The dilemma then, is this: Effectively treating malaria in those highest conflict areas seems to require leaving a stockpile of drugs, which if used incorrectly risk developing resistance, rendering malaria untreatable in that area, with the possibility of global impact. Clinical medicine requires that the patient in front of you be given the benefit of all of the resources available to you, and the benefit of the best possible treatment. Public health seems to imply that the risk involved demands a more cautious approach.
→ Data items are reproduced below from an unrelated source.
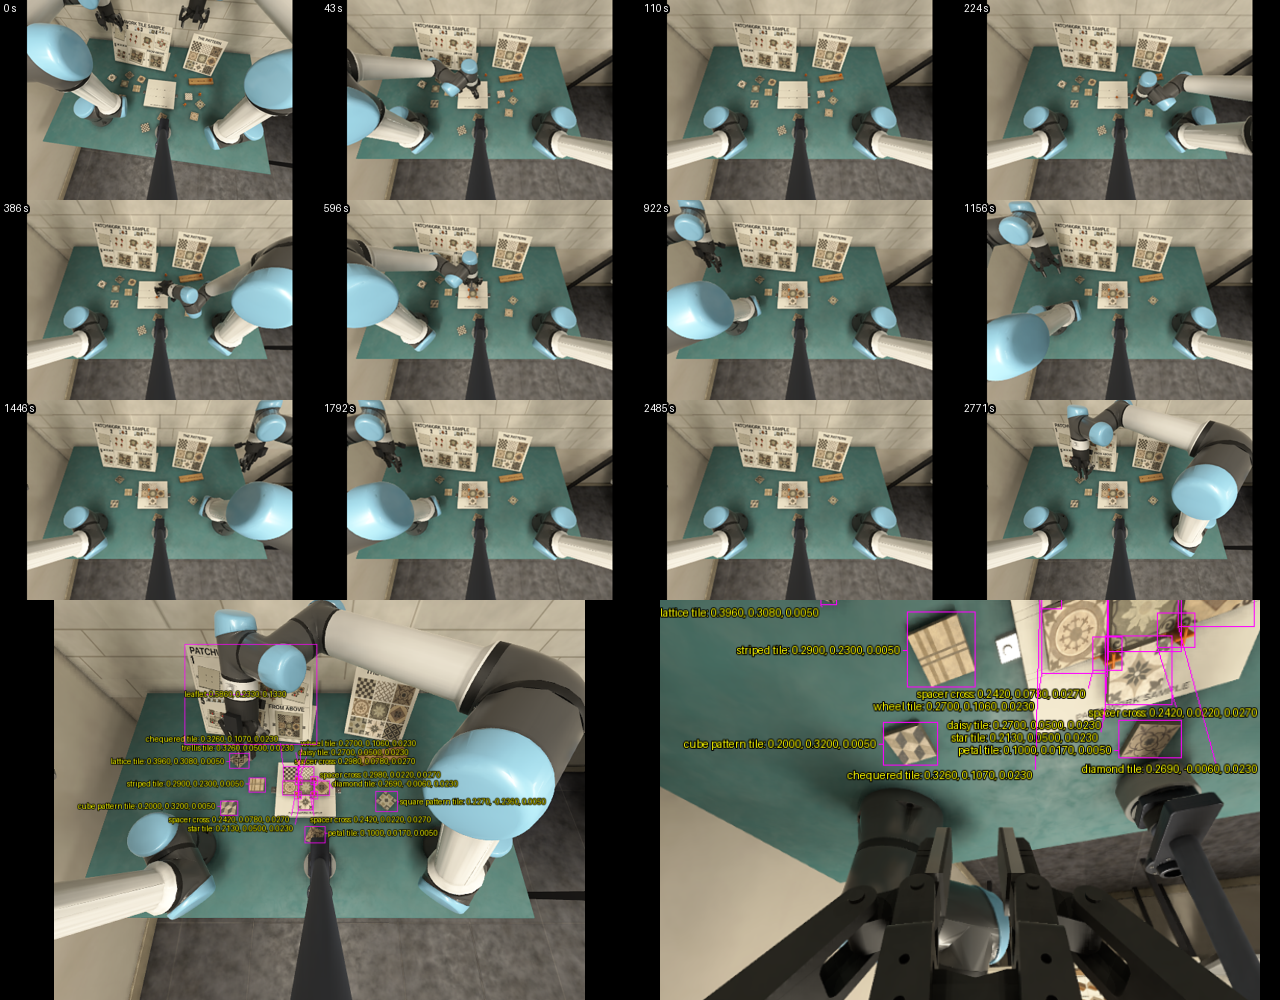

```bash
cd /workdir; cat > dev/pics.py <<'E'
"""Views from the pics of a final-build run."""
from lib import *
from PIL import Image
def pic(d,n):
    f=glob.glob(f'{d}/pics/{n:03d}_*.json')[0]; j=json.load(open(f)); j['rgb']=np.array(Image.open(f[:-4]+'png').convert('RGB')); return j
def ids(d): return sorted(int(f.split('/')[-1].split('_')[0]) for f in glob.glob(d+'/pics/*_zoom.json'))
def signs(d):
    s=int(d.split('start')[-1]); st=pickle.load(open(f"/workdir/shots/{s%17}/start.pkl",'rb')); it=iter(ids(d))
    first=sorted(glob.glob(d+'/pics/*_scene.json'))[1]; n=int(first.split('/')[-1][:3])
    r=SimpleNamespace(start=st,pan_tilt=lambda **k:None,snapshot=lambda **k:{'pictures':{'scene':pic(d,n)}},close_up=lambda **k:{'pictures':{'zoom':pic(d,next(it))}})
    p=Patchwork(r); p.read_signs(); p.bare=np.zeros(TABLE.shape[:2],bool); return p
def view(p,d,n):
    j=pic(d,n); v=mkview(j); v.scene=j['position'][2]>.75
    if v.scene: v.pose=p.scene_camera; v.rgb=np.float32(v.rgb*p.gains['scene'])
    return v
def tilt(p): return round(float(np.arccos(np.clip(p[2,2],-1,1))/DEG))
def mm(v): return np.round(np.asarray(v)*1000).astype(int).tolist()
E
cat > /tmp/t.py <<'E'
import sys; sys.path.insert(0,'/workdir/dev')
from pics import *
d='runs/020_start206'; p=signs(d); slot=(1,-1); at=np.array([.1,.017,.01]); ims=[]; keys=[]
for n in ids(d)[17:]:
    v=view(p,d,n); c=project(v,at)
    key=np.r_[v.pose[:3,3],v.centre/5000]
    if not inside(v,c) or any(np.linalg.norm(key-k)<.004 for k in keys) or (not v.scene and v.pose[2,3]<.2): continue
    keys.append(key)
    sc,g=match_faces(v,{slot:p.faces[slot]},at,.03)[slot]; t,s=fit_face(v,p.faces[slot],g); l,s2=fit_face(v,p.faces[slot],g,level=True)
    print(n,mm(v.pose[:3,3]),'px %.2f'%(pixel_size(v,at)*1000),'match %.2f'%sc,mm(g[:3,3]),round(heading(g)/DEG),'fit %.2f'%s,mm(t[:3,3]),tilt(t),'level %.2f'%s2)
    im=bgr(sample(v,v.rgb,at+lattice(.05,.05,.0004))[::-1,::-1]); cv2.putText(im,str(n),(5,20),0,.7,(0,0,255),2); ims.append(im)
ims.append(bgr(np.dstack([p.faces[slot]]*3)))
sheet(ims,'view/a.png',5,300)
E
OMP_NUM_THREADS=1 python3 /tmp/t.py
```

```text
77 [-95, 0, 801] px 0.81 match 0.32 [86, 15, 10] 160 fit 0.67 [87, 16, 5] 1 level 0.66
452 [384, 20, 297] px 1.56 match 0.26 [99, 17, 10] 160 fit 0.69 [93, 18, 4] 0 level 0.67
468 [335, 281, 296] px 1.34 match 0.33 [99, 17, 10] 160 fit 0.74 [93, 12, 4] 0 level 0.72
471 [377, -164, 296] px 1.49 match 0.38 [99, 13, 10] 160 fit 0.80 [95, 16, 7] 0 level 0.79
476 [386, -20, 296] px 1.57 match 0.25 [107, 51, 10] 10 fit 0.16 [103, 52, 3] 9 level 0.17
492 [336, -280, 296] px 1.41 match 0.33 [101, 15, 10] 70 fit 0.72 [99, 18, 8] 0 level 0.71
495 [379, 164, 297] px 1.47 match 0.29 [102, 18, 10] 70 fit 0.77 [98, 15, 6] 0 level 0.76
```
A very delicate balance indeed.
Long ago (a term used only relative to the course of my own lifetime) I switched my aspirations from clinical medicine to a public health approach, because of a dedication to social justice, the desire to impact many individuals and not just the one in front of me, and because of an interest in attempting to address distal, rather than proximal causes of ill health. In doing so, I have striven to never forget that a population is comprised of individuals, each equal in human dignity and worthy of individual consideration. This commitment has caused me to disagree with some aspects of national public health policy, and ultimately to end my service with the Virginia Department of Health. Still, public health requires all kinds of balancing acts. The individual v. the community, domestic priority v. international need, treating symptoms v. addressing root causes, focussing on treatment v. focussing on prevention. I have tried in my own small contribution to public health, to draw on the Quaker tradition, and seek the third way, that honors both needs in a common solution rather than seeing them as opposing forces that must be decided between.
I find myself now perched on a wall between two ends of the table. Between those who are unwilling to sacrifice even one life standing before them, and those who are concerned primarily with the continued ability to treat malaria effectively. I am determined to find a way to meet the interests of both parties, to honor the lives on either side of this wall, but at the moment, all I can feel is the very tenuous nature of my perch, on a wall that feel very narrow, swathed in barbed wire and studded with broken bottles, death, useless death from a preventable, treatable disease, waiting on either side. In all my studies of bioethics, of finding arguments to line up in defense on either side of an issue of life and death, I always felt a sense of remove. Sitting here now feels, perhaps, a little too real.
I know this isn't my decision, or my problem alone. But neither is it a dilemma I can ignore. I can't help feeling nearly crushed by the desperateness of a situation like this. And that, at this moment, its my obligation to see what I can do here, for these few lives, in this small portion of a small country in this small corner of the world.
Really, the solution is to end the conflict in Eastern Burma, and help establish a Burmese government that sees health care, even for its ethnic minorities, as a priority worth investing in. In the meantime, we need to find a way to honor both the person standing in front of us with malaria, and the one who will require treatment tomorrow.
Frankly, treating a person standing before you is immensely more gratifying than seeing the small ripple your immense energies in public health can create. It is tempting to abandon hopes of having a larger impact, and committ oneself to the only meaningful impact you can be sure to have: on one life at a time as they stand before you. Treating someone's illness, or even helping them die with dignity, witnessing to their life, and promising that they will not die forgotten, that is real, and meaningful.
I don't know what the answer is. But I will participate in trying to find an answer. To find some workable solution, thought it be a very delicate balance.